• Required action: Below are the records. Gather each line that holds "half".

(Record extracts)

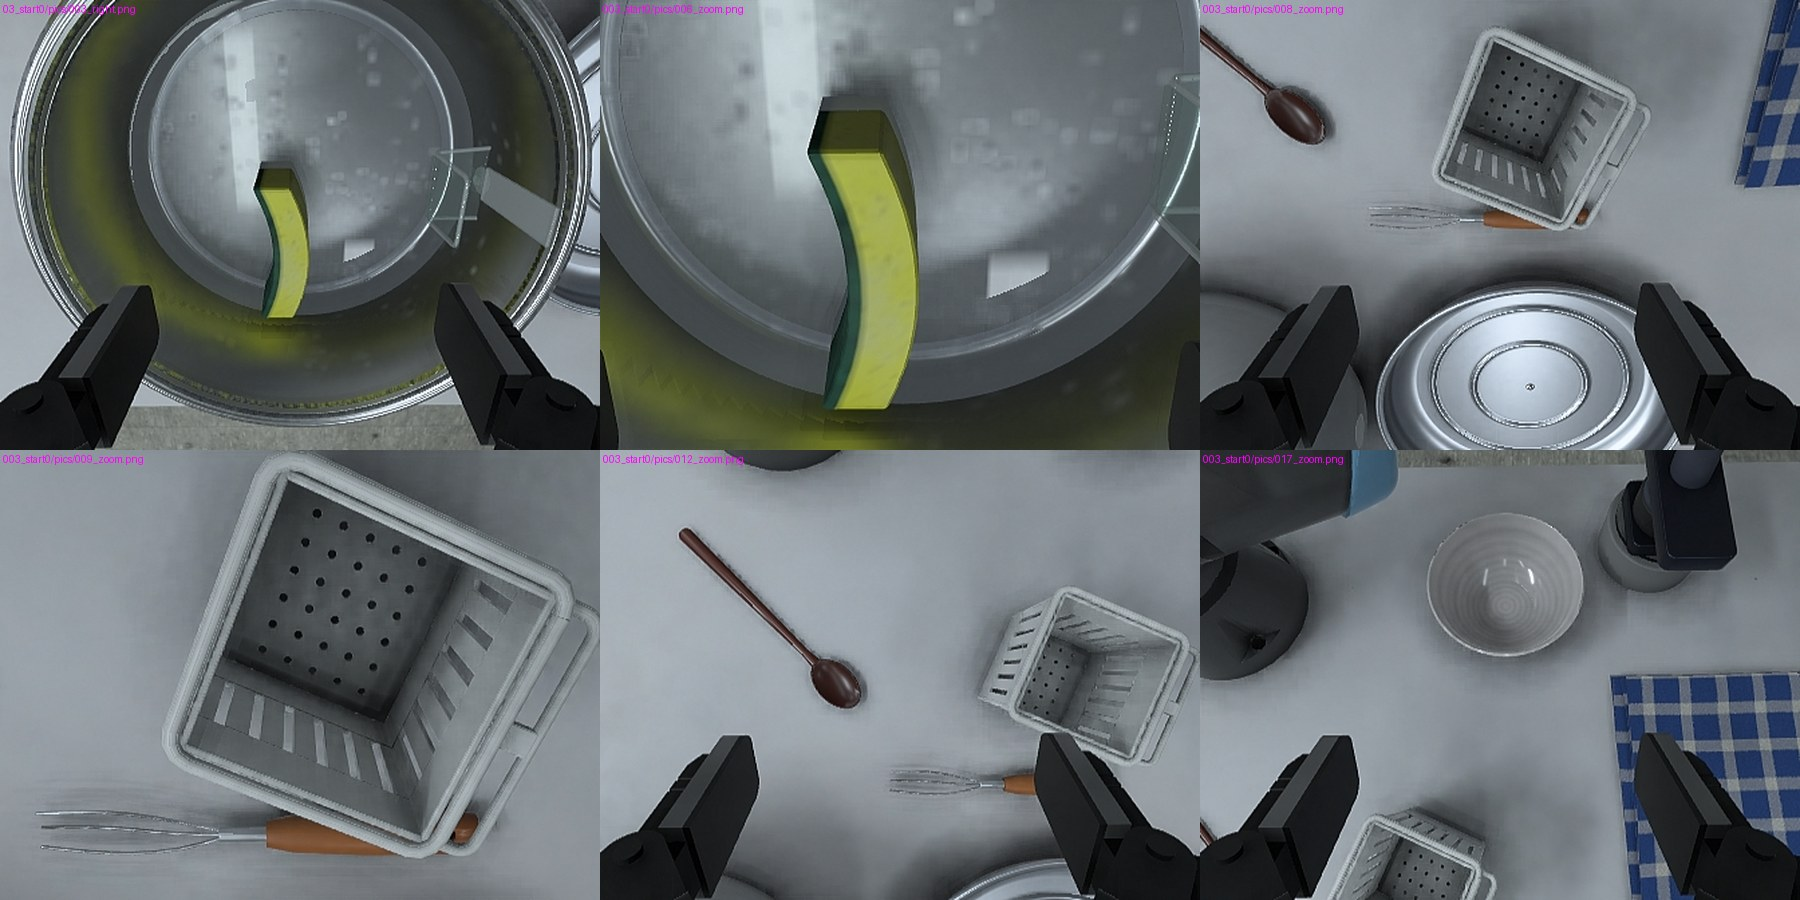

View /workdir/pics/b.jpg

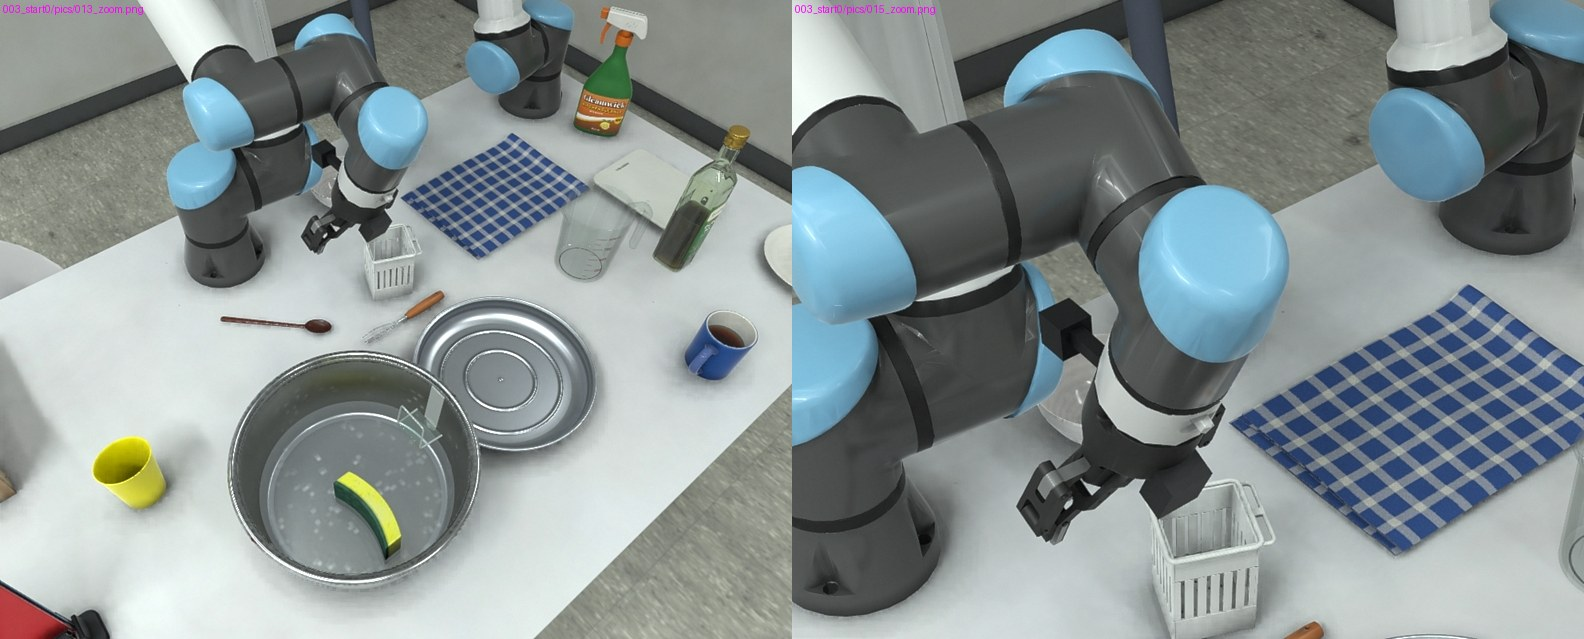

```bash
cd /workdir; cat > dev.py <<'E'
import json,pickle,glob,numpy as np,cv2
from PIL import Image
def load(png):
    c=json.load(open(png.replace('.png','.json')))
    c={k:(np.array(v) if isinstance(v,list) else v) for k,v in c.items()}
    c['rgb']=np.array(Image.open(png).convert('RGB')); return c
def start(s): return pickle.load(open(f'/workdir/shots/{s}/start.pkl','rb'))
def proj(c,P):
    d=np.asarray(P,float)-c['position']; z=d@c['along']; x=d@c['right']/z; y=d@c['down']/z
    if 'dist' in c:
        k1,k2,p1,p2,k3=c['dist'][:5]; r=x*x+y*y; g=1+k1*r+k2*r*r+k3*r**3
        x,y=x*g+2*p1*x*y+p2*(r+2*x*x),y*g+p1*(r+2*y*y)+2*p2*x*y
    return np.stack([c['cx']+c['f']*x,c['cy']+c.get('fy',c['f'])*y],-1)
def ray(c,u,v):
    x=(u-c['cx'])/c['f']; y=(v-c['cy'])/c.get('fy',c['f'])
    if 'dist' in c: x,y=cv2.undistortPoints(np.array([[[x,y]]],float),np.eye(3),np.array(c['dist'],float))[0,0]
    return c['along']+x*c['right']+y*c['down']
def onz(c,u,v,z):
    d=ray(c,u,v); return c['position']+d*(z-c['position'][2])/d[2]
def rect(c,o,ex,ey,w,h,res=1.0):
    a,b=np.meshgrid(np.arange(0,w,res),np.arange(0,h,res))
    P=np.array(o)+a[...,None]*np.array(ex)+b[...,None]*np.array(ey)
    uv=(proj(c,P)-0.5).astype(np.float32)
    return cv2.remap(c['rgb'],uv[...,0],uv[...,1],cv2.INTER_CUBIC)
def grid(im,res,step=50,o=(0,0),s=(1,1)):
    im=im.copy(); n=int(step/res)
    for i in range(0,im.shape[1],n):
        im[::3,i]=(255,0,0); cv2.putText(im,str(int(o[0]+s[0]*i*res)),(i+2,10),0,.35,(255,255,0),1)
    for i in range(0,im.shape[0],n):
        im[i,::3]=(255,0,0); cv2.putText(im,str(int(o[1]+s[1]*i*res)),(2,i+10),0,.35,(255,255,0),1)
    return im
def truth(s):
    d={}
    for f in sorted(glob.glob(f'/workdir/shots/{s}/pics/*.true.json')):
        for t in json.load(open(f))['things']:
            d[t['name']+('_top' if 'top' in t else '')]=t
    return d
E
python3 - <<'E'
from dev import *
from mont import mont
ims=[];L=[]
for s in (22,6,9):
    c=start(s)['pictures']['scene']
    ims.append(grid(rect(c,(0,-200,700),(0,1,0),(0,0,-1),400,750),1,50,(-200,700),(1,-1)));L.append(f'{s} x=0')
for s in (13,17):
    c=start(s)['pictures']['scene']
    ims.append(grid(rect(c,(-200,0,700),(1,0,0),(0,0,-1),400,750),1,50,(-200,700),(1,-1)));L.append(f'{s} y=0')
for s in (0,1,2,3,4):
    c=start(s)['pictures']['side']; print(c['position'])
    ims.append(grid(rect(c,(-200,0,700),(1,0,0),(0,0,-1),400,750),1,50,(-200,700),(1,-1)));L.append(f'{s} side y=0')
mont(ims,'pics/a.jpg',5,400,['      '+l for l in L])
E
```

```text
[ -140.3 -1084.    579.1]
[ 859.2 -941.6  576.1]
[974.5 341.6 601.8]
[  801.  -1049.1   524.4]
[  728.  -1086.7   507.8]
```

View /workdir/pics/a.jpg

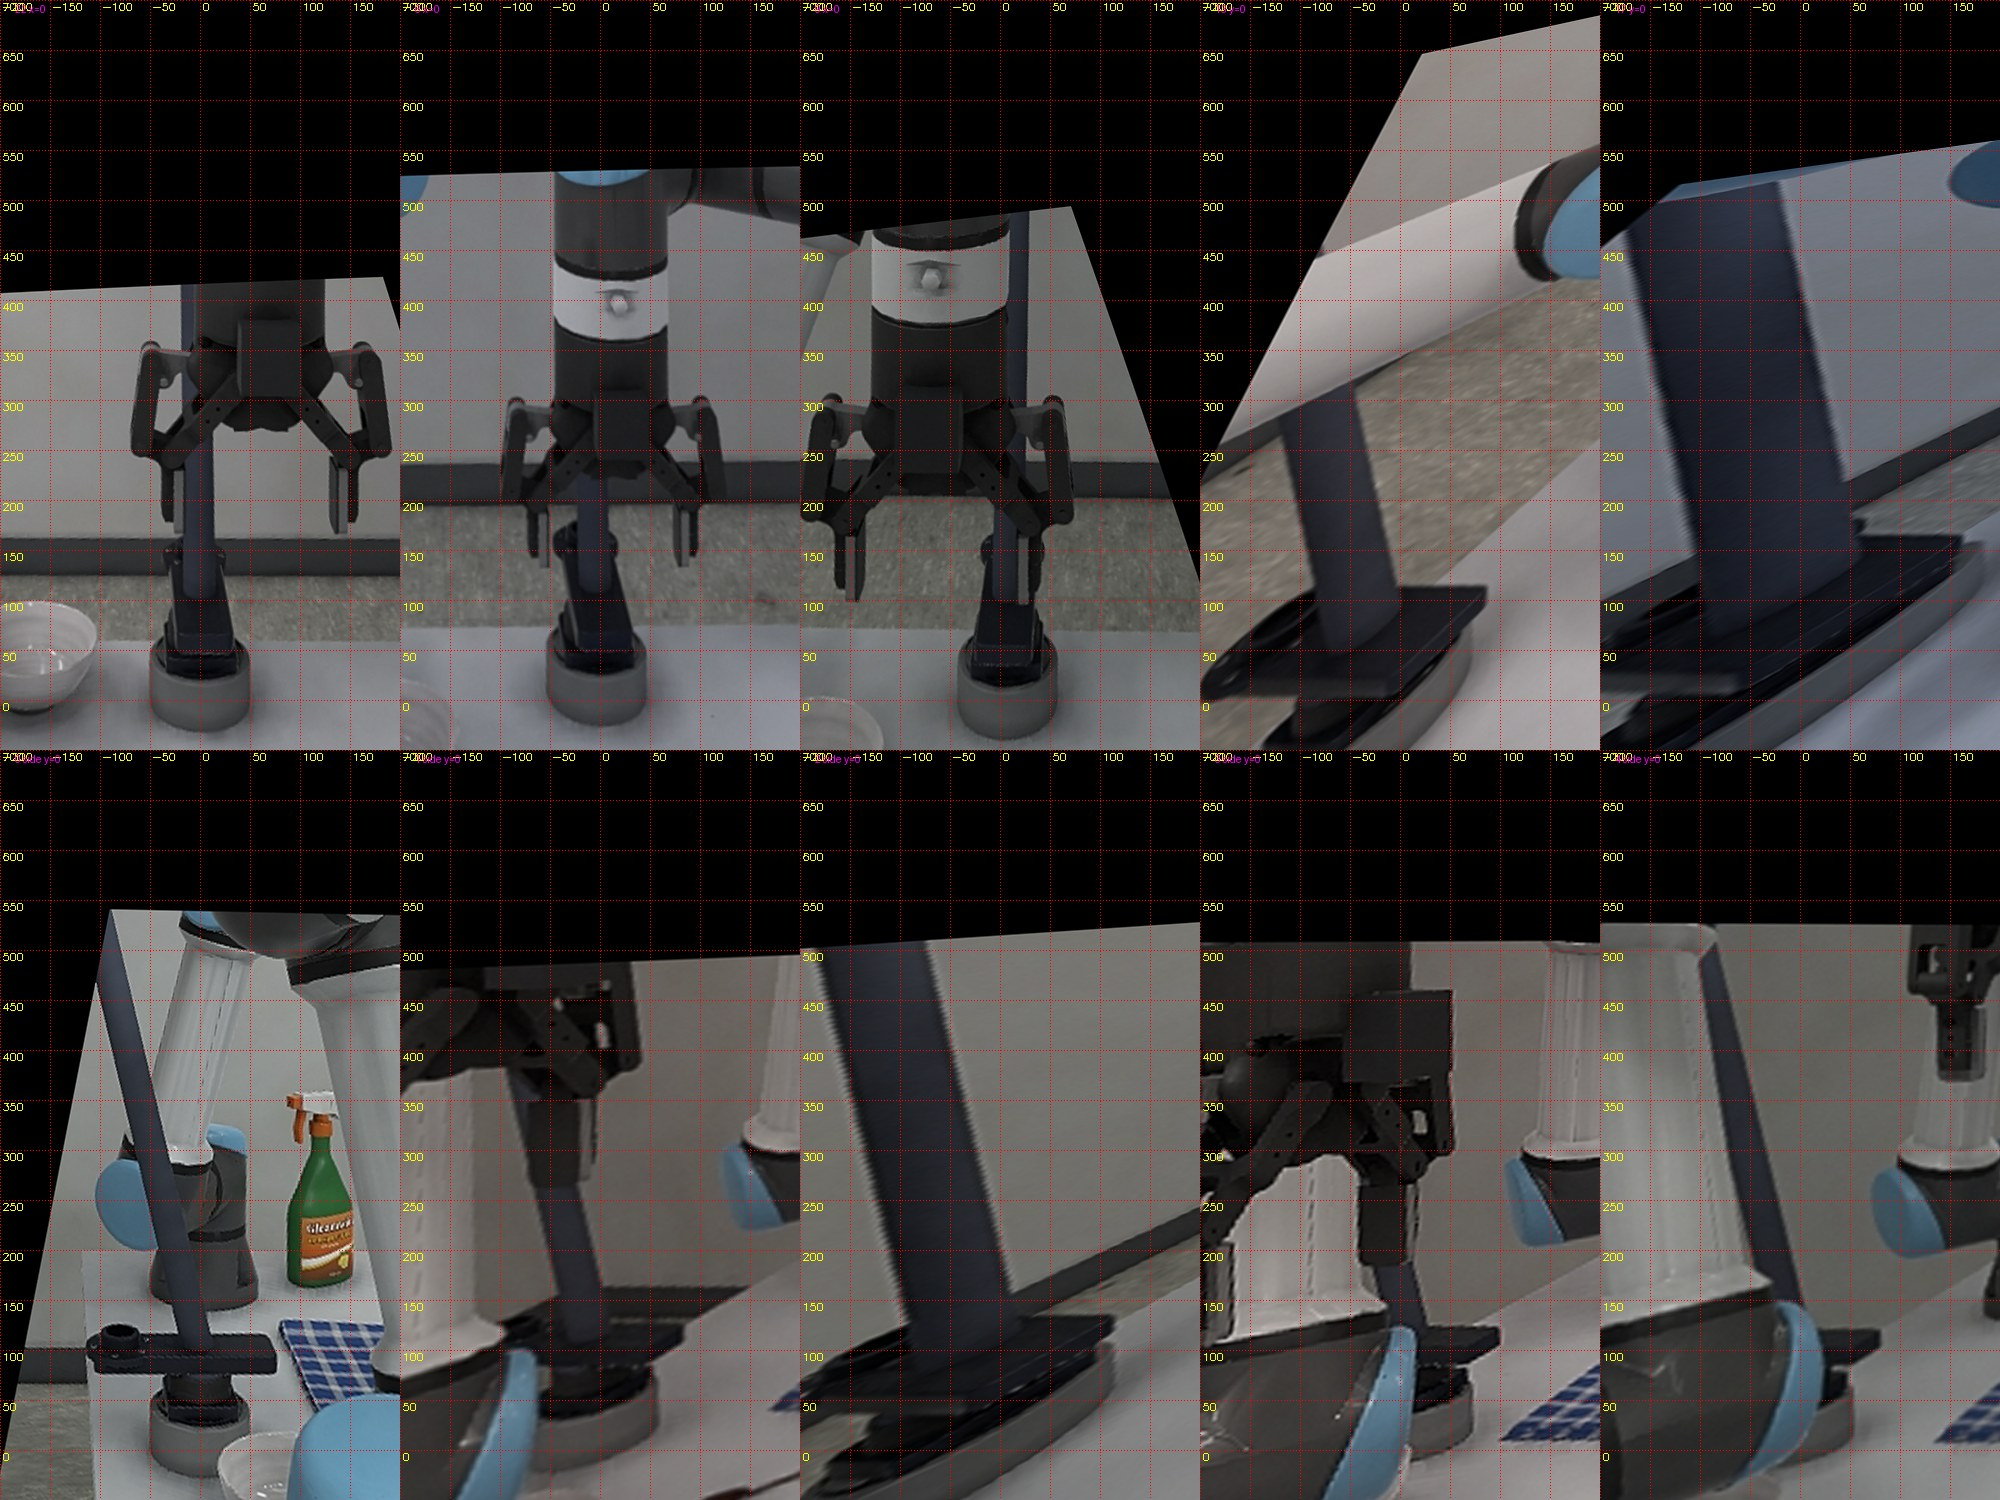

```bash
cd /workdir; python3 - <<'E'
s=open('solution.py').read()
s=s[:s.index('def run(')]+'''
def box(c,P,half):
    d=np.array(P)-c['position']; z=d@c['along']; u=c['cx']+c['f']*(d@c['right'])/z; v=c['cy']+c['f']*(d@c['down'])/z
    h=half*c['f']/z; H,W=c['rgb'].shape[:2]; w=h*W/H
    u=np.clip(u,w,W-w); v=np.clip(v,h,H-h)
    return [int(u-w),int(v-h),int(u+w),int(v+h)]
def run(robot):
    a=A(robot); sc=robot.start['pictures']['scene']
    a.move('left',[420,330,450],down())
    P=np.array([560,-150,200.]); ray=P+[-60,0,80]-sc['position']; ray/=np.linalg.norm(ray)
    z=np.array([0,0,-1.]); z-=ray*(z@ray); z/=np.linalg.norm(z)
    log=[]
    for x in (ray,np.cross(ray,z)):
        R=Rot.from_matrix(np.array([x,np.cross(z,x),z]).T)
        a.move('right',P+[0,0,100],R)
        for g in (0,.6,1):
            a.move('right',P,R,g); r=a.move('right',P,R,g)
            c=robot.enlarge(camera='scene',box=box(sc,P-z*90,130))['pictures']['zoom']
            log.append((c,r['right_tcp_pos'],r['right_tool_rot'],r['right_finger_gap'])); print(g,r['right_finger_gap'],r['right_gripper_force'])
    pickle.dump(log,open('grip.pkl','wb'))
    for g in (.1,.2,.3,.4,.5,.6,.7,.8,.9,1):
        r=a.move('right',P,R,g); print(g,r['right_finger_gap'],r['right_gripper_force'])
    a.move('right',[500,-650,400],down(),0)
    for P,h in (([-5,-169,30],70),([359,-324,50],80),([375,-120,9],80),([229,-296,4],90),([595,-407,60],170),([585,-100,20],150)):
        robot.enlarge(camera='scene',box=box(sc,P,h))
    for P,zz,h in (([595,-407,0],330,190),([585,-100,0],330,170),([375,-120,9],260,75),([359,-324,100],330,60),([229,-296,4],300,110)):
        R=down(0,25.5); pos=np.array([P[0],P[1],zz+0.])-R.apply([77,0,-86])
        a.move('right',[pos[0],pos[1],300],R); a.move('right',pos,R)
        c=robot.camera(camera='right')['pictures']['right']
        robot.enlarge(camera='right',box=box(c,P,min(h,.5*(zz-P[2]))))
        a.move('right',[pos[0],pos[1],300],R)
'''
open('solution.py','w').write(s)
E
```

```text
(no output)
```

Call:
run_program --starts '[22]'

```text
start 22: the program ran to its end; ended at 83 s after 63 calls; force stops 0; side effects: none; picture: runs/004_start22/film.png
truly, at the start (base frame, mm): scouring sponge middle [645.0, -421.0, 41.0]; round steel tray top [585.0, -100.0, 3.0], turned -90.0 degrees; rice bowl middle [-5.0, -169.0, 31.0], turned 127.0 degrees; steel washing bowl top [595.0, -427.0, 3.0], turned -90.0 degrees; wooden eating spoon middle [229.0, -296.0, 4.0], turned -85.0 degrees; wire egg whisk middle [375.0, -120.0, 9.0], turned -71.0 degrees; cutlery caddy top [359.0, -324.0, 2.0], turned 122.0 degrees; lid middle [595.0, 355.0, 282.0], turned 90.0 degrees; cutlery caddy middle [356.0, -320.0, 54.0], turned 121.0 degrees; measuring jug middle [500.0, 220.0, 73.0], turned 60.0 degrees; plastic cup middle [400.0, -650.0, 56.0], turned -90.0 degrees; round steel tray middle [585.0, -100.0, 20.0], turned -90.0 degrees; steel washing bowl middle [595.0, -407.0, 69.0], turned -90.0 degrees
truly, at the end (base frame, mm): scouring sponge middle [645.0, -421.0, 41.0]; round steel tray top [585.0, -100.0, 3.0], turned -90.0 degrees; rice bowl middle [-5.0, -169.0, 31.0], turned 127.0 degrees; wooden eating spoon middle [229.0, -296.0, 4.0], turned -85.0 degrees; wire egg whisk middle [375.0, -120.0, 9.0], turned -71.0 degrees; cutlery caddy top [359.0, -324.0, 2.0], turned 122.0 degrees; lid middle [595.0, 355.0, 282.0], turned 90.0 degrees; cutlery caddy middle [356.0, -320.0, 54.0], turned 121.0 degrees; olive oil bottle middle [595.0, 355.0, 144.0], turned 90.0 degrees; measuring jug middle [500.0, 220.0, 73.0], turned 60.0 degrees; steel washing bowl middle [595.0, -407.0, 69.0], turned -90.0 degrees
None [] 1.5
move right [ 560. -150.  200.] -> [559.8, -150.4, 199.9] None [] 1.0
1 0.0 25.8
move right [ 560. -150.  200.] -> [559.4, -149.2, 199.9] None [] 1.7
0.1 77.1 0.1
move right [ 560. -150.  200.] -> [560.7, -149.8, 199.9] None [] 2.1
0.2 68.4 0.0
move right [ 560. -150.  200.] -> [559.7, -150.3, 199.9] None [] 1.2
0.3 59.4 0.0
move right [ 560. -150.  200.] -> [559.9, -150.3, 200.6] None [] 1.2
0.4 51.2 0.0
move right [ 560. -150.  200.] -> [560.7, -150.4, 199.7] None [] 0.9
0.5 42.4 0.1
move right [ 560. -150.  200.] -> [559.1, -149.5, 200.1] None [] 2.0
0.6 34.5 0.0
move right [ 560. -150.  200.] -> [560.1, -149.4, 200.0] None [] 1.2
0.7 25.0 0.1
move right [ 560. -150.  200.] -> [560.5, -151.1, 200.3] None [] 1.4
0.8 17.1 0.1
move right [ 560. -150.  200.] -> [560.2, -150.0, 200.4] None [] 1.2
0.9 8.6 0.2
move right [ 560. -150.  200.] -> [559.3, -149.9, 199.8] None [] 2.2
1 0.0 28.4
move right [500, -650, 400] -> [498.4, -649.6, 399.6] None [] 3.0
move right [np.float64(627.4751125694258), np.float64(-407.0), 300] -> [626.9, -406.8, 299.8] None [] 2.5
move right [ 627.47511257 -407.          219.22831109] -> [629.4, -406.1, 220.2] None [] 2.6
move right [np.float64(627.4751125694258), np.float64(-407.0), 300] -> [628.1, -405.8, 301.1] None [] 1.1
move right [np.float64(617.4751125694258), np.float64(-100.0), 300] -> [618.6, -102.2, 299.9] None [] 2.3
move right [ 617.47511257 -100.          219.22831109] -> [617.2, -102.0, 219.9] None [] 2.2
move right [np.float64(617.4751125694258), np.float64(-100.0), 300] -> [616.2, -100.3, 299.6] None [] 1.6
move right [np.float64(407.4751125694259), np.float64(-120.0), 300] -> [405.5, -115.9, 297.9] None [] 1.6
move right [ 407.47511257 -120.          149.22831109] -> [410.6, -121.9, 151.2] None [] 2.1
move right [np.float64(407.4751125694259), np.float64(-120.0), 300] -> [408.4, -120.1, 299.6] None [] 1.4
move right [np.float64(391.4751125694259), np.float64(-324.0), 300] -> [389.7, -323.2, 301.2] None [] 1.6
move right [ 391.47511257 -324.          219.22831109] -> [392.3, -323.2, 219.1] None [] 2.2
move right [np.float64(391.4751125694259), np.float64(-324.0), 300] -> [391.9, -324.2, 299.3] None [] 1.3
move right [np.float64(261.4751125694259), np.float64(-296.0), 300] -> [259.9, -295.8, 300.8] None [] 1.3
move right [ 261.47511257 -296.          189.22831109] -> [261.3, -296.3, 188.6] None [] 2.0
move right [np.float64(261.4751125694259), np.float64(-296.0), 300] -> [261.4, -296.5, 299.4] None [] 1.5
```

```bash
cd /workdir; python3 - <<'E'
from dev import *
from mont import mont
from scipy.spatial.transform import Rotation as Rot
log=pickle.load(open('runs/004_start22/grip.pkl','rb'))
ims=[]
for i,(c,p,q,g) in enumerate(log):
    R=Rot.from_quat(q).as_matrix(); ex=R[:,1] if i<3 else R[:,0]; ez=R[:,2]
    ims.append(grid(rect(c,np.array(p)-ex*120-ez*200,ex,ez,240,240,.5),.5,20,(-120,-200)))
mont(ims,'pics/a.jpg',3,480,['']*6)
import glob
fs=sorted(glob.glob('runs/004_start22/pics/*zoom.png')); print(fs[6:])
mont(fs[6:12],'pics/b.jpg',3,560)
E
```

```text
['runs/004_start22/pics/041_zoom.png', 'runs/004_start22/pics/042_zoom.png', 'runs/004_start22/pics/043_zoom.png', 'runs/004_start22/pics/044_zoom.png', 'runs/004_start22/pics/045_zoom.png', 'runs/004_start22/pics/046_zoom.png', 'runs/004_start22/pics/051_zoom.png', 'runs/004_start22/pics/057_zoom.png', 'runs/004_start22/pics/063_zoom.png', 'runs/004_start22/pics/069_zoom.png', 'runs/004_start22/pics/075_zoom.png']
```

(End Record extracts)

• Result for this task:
def box(c,P,half):
    h=half*c['f']/z; H,W=c['rgb'].shape[:2]; w=h*W/H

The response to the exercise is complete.